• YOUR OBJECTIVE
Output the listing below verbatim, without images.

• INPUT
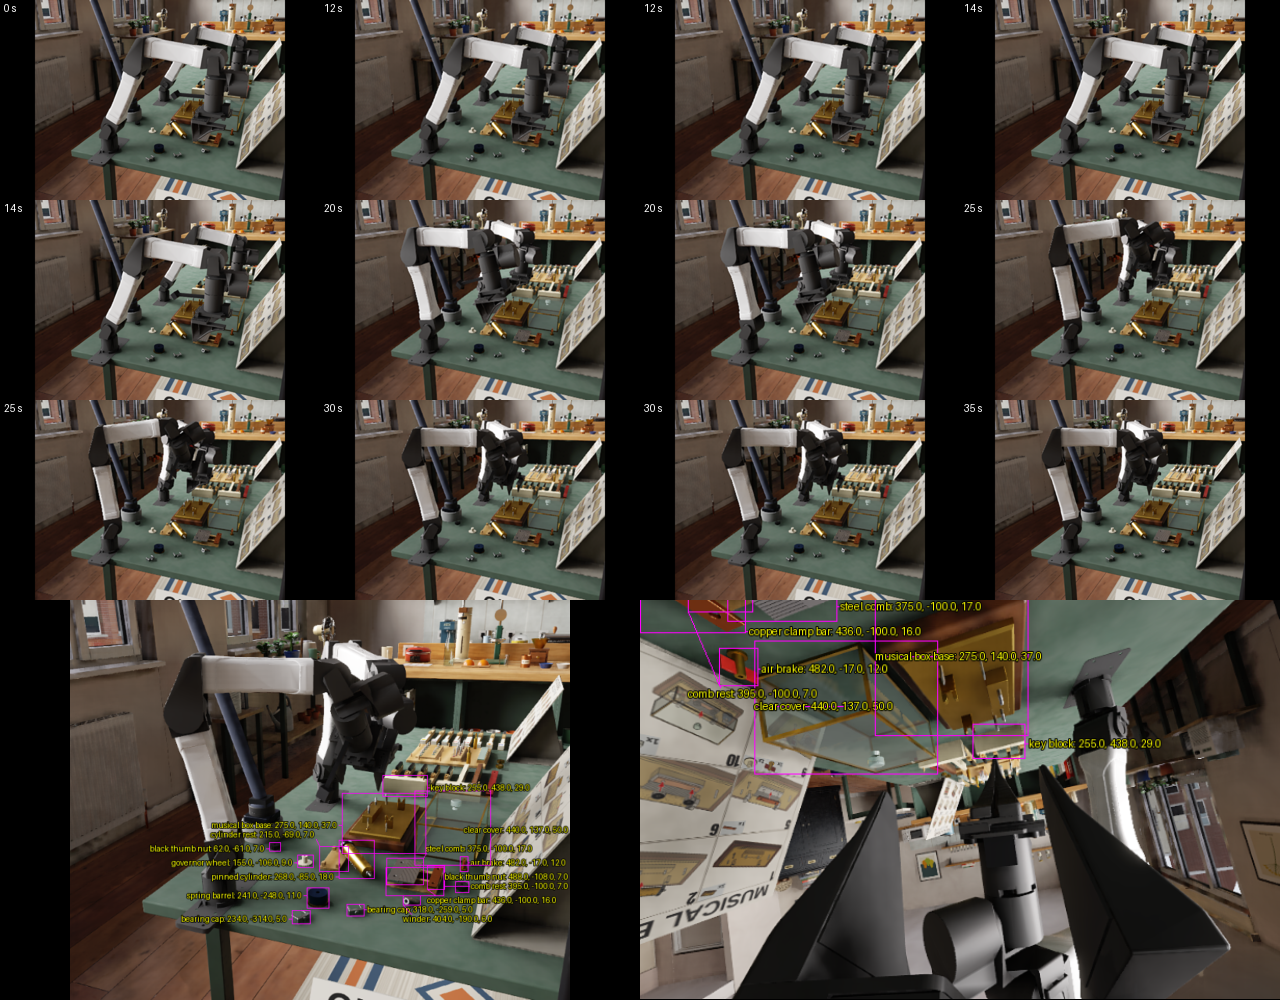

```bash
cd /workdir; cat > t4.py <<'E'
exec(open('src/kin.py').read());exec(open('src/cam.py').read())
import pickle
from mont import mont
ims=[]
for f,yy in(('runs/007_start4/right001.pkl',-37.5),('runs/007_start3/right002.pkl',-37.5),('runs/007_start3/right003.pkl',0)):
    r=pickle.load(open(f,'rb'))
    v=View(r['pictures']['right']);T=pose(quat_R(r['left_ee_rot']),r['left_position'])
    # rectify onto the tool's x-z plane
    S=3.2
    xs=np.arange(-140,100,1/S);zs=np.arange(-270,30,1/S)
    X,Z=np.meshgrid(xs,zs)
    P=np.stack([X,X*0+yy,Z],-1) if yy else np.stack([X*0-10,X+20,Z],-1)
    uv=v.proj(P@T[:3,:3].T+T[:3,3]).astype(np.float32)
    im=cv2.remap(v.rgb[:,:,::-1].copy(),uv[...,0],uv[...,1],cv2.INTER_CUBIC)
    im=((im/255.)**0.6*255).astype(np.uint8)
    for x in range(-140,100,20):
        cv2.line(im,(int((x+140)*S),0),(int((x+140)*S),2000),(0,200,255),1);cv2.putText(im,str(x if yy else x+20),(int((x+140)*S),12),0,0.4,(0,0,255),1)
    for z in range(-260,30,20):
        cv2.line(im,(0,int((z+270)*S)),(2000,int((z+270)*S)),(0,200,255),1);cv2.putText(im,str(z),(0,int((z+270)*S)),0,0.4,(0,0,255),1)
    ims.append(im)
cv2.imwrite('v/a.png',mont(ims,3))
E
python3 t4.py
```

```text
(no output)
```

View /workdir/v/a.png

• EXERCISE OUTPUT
```bash
cd /workdir; cat > t4.py <<'E'
exec(open('src/kin.py').read());exec(open('src/cam.py').read())
import pickle
from mont import mont
ims=[]
for f,yy in(('runs/007_start4/right001.pkl',-37.5),('runs/007_start3/right002.pkl',-37.5),('runs/007_start3/right003.pkl',0)):
    r=pickle.load(open(f,'rb'))
    v=View(r['pictures']['right']);T=pose(quat_R(r['left_ee_rot']),r['left_position'])
    # rectify onto the tool's x-z plane
    S=3.2
    xs=np.arange(-140,100,1/S);zs=np.arange(-270,30,1/S)
    X,Z=np.meshgrid(xs,zs)
    P=np.stack([X,X*0+yy,Z],-1) if yy else np.stack([X*0-10,X+20,Z],-1)
    uv=v.proj(P@T[:3,:3].T+T[:3,3]).astype(np.float32)
    im=cv2.remap(v.rgb[:,:,::-1].copy(),uv[...,0],uv[...,1],cv2.INTER_CUBIC)
    im=((im/255.)**0.6*255).astype(np.uint8)
    for x in range(-140,100,20):
        cv2.line(im,(int((x+140)*S),0),(int((x+140)*S),2000),(0,200,255),1);cv2.putText(im,str(x if yy else x+20),(int((x+140)*S),12),0,0.4,(0,0,255),1)
    for z in range(-260,30,20):
        cv2.line(im,(0,int((z+270)*S)),(2000,int((z+270)*S)),(0,200,255),1);cv2.putText(im,str(z),(0,int((z+270)*S)),0,0.4,(0,0,255),1)
    ims.append(im)
cv2.imwrite('v/a.png',mont(ims,3))
E
python3 t4.py
```

```text
(no output)
```

View /workdir/v/a.png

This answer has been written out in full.